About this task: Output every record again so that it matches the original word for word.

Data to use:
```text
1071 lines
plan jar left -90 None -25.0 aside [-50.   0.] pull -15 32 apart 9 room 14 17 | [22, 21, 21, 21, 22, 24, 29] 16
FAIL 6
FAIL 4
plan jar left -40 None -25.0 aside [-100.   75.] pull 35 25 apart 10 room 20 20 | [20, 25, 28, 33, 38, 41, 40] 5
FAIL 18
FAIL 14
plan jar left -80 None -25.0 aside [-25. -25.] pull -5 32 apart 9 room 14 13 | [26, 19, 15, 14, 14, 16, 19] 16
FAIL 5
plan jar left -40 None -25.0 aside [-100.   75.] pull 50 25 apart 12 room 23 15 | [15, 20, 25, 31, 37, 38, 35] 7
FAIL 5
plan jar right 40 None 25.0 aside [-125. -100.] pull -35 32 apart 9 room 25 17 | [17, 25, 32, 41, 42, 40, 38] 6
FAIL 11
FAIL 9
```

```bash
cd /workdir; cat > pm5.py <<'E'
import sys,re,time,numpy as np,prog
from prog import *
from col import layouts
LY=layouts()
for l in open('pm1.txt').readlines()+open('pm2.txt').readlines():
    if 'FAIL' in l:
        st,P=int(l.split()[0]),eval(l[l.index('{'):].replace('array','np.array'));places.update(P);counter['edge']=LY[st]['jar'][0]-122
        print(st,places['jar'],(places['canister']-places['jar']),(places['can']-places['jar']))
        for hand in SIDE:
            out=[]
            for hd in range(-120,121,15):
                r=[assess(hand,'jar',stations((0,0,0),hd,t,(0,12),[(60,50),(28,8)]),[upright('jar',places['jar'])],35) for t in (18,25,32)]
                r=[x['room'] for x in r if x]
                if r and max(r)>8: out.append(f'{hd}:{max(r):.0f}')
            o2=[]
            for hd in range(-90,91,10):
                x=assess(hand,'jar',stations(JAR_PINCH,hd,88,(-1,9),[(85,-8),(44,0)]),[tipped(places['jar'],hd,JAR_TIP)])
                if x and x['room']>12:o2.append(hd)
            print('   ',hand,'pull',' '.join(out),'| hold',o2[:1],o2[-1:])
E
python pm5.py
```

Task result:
```text
1071 lines
plan jar left -90 None -25.0 aside [-50.   0.] pull -15 32 apart 9 room 14 17 | [22, 21, 21, 21, 22, 24, 29] 16
FAIL 6
FAIL 4
plan jar left -40 None -25.0 aside [-100.   75.] pull 35 25 apart 10 room 20 20 | [20, 25, 28, 33, 38, 41, 40] 5
FAIL 18
FAIL 14
plan jar left -80 None -25.0 aside [-25. -25.] pull -5 32 apart 9 room 14 13 | [26, 19, 15, 14, 14, 16, 19] 16
FAIL 5
plan jar left -40 None -25.0 aside [-100.   75.] pull 50 25 apart 12 room 23 15 | [15, 20, 25, 31, 37, 38, 35] 7
FAIL 5
plan jar right 40 None 25.0 aside [-125. -100.] pull -35 32 apart 9 room 25 17 | [17, 25, 32, 41, 42, 40, 38] 6
FAIL 11
FAIL 9
```

```bash
cd /workdir; cat > pm5.py <<'E'
import sys,re,time,numpy as np,prog
from prog import *
from col import layouts
LY=layouts()
for l in open('pm1.txt').readlines()+open('pm2.txt').readlines():
    if 'FAIL' in l:
        st,P=int(l.split()[0]),eval(l[l.index('{'):].replace('array','np.array'));places.update(P);counter['edge']=LY[st]['jar'][0]-122
        print(st,places['jar'],(places['canister']-places['jar']),(places['can']-places['jar']))
        for hand in SIDE:
            out=[]
            for hd in range(-120,121,15):
                r=[assess(hand,'jar',stations((0,0,0),hd,t,(0,12),[(60,50),(28,8)]),[upright('jar',places['jar'])],35) for t in (18,25,32)]
                r=[x['room'] for x in r if x]
                if r and max(r)>8: out.append(f'{hd}:{max(r):.0f}')
            o2=[]
            for hd in range(-90,91,10):
                x=assess(hand,'jar',stations(JAR_PINCH,hd,88,(-1,9),[(85,-8),(44,0)]),[tipped(places['jar'],hd,JAR_TIP)])
                if x and x['room']>12:o2.append(hd)
            print('   ',hand,'pull',' '.join(out),'| hold',o2[:1],o2[-1:])
E
python pm5.py
```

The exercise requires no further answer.